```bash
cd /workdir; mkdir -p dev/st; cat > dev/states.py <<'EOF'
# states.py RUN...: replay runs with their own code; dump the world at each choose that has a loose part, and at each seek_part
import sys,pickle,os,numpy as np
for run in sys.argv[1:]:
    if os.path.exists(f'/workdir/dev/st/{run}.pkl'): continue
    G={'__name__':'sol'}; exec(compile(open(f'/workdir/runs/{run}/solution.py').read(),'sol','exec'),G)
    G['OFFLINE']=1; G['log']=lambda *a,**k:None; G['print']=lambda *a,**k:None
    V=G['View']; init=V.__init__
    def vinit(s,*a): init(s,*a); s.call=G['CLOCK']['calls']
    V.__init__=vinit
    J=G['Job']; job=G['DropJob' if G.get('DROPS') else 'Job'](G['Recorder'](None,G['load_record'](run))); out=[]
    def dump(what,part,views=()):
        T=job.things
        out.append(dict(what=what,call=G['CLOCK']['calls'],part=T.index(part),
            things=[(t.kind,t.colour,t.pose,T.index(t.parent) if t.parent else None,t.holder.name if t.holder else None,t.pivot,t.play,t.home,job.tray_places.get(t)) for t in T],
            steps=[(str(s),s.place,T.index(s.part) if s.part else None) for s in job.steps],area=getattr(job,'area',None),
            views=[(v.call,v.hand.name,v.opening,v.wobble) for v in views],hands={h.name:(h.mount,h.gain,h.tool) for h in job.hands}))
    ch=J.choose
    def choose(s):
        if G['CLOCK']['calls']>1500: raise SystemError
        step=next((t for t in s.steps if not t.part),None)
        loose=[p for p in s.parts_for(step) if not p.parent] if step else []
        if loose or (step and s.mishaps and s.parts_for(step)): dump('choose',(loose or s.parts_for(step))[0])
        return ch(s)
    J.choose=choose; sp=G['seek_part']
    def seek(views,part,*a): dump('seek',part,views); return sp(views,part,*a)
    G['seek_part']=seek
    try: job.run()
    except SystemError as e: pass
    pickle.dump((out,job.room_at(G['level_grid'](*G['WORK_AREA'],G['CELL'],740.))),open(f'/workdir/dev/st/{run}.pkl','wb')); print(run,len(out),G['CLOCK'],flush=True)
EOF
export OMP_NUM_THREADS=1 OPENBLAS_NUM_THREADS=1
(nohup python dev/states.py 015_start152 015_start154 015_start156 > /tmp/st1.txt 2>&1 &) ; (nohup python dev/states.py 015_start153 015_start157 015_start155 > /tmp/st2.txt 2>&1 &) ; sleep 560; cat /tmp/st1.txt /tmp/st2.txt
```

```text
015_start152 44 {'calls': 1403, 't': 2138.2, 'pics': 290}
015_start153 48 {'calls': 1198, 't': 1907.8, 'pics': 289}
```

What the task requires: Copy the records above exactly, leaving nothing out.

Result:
```bash
cd /workdir; mkdir -p dev/st; cat > dev/states.py <<'EOF'
# states.py RUN...: replay runs with their own code; dump the world at each choose that has a loose part, and at each seek_part
import sys,pickle,os,numpy as np
for run in sys.argv[1:]:
    if os.path.exists(f'/workdir/dev/st/{run}.pkl'): continue
    G={'__name__':'sol'}; exec(compile(open(f'/workdir/runs/{run}/solution.py').read(),'sol','exec'),G)
    G['OFFLINE']=1; G['log']=lambda *a,**k:None; G['print']=lambda *a,**k:None
    V=G['View']; init=V.__init__
    def vinit(s,*a): init(s,*a); s.call=G['CLOCK']['calls']
    V.__init__=vinit
    J=G['Job']; job=G['DropJob' if G.get('DROPS') else 'Job'](G['Recorder'](None,G['load_record'](run))); out=[]
    def dump(what,part,views=()):
        T=job.things
        out.append(dict(what=what,call=G['CLOCK']['calls'],part=T.index(part),
            things=[(t.kind,t.colour,t.pose,T.index(t.parent) if t.parent else None,t.holder.name if t.holder else None,t.pivot,t.play,t.home,job.tray_places.get(t)) for t in T],
            steps=[(str(s),s.place,T.index(s.part) if s.part else None) for s in job.steps],area=getattr(job,'area',None),
            views=[(v.call,v.hand.name,v.opening,v.wobble) for v in views],hands={h.name:(h.mount,h.gain,h.tool) for h in job.hands}))
    ch=J.choose
    def choose(s):
        if G['CLOCK']['calls']>1500: raise SystemError
        step=next((t for t in s.steps if not t.part),None)
        loose=[p for p in s.parts_for(step) if not p.parent] if step else []
        if loose or (step and s.mishaps and s.parts_for(step)): dump('choose',(loose or s.parts_for(step))[0])
        return ch(s)
    J.choose=choose; sp=G['seek_part']
    def seek(views,part,*a): dump('seek',part,views); return sp(views,part,*a)
    G['seek_part']=seek
    try: job.run()
    except SystemError as e: pass
    pickle.dump((out,job.room_at(G['level_grid'](*G['WORK_AREA'],G['CELL'],740.))),open(f'/workdir/dev/st/{run}.pkl','wb')); print(run,len(out),G['CLOCK'],flush=True)
EOF
export OMP_NUM_THREADS=1 OPENBLAS_NUM_THREADS=1
(nohup python dev/states.py 015_start152 015_start154 015_start156 > /tmp/st1.txt 2>&1 &) ; (nohup python dev/states.py 015_start153 015_start157 015_start155 > /tmp/st2.txt 2>&1 &) ; sleep 560; cat /tmp/st1.txt /tmp/st2.txt
```

```text
015_start152 44 {'calls': 1403, 't': 2138.2, 'pics': 290}
015_start153 48 {'calls': 1198, 't': 1907.8, 'pics': 289}
```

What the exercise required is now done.